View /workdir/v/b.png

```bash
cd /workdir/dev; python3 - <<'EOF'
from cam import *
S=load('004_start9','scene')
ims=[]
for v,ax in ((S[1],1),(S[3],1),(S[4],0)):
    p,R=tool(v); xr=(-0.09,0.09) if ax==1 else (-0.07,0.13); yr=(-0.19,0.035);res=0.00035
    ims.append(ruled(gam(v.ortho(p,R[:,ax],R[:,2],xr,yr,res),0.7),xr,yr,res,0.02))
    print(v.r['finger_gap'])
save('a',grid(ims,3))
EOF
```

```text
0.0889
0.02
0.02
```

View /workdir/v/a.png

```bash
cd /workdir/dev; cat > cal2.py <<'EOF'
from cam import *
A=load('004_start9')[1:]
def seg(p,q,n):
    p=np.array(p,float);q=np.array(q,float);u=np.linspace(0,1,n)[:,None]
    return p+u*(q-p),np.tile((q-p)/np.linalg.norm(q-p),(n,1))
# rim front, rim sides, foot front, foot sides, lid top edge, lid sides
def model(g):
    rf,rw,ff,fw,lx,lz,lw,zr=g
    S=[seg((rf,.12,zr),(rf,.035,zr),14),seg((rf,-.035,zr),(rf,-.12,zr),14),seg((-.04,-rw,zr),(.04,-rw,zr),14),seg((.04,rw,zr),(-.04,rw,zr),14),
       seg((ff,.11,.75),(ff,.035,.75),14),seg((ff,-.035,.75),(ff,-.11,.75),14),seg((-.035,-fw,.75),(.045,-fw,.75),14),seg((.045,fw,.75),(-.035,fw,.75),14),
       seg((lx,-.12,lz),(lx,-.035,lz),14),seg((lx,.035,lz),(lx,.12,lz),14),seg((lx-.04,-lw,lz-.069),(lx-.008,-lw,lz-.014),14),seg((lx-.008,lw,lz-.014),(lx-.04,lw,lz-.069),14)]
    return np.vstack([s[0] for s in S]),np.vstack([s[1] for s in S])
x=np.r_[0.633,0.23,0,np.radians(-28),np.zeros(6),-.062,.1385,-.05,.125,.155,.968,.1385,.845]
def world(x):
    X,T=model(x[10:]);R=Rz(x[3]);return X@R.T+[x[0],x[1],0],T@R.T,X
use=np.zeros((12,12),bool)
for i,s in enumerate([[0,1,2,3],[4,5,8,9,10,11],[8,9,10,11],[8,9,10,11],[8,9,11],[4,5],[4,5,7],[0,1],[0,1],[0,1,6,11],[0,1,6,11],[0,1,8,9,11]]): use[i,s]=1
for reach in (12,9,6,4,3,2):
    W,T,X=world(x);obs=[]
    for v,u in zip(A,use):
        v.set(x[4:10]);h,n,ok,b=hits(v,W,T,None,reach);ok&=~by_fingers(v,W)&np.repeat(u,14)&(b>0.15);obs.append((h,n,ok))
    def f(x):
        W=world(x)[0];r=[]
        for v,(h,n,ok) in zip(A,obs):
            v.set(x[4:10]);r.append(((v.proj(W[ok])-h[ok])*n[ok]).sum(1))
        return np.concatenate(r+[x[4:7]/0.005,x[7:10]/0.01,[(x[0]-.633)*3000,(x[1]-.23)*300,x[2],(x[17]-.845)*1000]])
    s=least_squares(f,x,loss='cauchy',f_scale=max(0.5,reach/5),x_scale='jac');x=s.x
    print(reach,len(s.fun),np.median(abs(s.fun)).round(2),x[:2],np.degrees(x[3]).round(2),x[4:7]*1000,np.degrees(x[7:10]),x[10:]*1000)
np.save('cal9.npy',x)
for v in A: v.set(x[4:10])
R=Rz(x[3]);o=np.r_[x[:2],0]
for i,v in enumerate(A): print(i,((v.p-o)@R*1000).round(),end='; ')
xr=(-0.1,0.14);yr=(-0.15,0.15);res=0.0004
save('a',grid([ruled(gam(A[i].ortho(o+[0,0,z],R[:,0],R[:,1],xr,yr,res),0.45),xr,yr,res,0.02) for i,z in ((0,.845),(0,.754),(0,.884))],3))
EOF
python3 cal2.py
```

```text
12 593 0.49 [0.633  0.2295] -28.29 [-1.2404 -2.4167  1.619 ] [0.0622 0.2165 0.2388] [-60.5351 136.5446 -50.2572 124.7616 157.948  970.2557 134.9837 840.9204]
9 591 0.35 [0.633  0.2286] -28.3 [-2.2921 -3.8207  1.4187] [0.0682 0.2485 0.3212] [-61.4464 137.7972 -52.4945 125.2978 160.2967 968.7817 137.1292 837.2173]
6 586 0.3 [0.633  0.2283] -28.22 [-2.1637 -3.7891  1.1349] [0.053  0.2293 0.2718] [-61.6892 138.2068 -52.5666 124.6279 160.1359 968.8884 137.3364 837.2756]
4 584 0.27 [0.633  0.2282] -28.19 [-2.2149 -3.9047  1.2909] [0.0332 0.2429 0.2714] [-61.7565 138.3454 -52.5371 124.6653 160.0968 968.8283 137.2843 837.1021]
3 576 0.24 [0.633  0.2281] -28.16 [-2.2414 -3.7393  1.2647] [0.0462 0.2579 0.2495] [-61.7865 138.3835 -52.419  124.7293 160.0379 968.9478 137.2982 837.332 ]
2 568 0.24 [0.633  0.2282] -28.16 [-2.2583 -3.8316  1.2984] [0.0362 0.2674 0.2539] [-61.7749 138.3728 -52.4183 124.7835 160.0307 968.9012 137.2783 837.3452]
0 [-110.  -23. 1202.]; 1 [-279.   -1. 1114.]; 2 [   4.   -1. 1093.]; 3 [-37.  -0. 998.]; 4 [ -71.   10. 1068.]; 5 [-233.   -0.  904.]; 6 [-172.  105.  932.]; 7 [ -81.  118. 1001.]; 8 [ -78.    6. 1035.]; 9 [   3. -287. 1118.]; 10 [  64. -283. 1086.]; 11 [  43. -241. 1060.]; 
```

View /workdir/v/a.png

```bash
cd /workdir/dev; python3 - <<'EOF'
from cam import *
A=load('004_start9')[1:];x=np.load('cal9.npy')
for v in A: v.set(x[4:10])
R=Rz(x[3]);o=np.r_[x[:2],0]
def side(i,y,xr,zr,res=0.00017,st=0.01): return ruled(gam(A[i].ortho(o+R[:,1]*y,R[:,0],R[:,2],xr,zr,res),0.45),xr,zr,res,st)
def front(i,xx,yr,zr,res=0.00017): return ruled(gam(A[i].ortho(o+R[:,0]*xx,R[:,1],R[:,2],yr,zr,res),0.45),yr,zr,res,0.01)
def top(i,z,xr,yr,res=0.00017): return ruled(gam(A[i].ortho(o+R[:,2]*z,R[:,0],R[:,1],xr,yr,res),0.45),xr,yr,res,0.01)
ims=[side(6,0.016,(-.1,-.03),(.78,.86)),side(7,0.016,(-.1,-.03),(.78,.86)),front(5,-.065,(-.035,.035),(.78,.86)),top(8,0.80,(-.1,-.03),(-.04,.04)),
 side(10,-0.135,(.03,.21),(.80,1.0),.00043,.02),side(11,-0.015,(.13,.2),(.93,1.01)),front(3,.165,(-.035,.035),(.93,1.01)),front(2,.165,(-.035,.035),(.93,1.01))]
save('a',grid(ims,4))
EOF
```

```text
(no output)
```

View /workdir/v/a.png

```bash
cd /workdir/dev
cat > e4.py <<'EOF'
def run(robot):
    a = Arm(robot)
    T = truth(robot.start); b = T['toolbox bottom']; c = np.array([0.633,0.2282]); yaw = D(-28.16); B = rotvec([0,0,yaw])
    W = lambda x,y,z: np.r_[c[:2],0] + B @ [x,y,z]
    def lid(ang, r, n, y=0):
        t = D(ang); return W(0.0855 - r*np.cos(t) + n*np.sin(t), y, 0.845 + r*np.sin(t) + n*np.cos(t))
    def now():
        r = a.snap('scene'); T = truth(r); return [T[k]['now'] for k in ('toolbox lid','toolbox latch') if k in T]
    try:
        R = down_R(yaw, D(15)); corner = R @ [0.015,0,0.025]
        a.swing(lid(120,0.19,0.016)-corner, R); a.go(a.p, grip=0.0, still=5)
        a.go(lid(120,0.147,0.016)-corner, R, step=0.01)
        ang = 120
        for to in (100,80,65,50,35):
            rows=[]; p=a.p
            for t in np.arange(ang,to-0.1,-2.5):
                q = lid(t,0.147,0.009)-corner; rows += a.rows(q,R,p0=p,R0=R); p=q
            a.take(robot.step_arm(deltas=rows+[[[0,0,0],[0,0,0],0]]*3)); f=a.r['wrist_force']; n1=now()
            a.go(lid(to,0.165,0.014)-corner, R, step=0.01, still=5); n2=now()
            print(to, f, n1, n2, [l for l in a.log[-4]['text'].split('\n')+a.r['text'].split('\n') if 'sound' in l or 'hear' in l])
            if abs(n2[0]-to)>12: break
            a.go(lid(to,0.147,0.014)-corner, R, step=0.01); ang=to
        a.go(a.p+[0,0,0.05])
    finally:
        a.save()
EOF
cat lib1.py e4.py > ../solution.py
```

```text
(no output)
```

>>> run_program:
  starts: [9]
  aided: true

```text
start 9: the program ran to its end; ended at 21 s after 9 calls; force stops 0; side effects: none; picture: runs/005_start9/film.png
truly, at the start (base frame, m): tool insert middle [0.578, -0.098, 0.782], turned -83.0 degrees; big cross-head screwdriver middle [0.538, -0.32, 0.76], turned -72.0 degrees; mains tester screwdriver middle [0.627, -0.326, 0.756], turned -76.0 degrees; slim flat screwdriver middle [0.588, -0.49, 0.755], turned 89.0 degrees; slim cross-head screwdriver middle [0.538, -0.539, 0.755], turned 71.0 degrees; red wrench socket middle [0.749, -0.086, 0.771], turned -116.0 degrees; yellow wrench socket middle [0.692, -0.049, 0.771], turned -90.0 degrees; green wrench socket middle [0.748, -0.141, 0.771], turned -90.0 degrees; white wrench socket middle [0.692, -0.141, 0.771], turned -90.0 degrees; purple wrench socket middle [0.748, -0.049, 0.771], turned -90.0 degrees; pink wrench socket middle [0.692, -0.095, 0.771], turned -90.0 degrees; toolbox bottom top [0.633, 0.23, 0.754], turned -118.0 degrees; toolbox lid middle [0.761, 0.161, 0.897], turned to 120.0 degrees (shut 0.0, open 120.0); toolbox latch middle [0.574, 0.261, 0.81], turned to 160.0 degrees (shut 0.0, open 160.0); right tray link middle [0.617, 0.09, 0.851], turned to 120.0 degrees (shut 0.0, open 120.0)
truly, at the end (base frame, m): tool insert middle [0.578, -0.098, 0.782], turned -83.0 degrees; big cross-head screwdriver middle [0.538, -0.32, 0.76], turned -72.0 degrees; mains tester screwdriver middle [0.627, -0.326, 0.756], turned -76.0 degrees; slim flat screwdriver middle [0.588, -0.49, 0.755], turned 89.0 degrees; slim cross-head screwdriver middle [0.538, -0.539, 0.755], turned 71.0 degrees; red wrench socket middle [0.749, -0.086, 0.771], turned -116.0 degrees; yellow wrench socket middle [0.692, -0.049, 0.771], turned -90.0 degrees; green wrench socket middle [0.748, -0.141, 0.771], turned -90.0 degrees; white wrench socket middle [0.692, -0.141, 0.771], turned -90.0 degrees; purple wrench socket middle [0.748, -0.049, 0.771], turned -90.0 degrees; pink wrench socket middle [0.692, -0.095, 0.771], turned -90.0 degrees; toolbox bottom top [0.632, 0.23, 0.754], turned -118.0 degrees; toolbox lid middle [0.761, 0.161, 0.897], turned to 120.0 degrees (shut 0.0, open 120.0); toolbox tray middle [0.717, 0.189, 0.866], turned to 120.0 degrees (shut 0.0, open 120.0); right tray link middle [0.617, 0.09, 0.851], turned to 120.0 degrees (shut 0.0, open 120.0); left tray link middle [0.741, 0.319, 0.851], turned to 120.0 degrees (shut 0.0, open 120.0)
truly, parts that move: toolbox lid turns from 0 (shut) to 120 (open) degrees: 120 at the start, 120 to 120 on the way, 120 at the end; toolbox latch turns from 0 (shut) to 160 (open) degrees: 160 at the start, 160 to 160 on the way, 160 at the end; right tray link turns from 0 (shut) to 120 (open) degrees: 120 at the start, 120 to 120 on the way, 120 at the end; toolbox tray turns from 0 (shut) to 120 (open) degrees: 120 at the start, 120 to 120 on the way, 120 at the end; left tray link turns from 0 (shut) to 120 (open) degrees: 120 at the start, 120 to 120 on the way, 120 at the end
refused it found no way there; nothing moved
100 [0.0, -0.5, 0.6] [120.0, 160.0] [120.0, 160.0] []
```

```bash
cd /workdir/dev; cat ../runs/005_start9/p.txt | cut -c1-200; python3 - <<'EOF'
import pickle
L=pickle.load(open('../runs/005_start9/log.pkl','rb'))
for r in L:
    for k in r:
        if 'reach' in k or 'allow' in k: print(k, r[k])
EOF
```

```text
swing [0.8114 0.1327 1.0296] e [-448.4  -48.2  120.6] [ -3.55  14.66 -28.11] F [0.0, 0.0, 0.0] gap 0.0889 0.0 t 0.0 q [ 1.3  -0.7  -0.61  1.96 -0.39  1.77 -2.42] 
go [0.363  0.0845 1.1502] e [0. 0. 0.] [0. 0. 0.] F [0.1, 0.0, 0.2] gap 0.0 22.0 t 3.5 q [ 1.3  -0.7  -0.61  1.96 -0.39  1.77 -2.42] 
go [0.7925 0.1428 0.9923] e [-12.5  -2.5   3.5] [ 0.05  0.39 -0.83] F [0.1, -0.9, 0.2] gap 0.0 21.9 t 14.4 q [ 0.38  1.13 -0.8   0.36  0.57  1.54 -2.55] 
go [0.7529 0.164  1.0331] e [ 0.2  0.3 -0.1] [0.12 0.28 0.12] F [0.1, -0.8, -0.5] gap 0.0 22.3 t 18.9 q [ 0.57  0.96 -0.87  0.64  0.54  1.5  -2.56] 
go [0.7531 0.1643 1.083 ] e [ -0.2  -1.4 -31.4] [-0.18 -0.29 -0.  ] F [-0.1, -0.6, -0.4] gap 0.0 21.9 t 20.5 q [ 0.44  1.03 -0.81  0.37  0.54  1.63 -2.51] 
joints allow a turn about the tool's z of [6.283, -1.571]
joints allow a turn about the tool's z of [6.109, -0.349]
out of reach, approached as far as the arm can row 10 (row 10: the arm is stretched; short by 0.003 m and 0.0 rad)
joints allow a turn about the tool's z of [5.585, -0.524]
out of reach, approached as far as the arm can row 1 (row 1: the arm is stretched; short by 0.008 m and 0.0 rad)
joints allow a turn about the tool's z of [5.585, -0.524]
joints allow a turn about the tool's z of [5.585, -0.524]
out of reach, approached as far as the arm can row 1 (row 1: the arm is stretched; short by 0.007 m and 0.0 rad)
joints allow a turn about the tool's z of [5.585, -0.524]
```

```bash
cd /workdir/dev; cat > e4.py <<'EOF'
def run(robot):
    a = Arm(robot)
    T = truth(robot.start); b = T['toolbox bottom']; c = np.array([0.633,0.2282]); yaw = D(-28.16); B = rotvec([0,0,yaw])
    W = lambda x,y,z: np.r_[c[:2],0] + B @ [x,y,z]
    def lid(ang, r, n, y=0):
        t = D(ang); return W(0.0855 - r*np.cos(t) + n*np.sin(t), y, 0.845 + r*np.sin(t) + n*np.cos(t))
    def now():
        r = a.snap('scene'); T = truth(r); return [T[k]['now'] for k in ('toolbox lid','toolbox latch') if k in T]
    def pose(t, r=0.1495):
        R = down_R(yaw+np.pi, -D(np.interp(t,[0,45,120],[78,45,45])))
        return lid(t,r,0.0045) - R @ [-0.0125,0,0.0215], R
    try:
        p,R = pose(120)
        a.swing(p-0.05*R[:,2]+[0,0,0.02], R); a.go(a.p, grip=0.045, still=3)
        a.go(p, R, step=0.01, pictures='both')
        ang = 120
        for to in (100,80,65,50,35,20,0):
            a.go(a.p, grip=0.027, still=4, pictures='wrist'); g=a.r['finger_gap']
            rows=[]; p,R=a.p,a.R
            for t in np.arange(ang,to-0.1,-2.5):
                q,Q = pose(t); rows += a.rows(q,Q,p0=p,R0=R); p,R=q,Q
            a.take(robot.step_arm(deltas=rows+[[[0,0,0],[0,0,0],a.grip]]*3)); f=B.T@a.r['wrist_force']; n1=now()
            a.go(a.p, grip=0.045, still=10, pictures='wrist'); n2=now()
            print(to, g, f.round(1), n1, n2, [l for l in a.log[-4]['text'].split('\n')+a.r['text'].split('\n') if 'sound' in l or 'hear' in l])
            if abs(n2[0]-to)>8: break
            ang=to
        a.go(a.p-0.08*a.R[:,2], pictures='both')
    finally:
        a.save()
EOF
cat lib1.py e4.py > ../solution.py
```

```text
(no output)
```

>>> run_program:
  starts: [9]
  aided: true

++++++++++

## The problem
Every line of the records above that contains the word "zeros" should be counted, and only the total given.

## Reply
2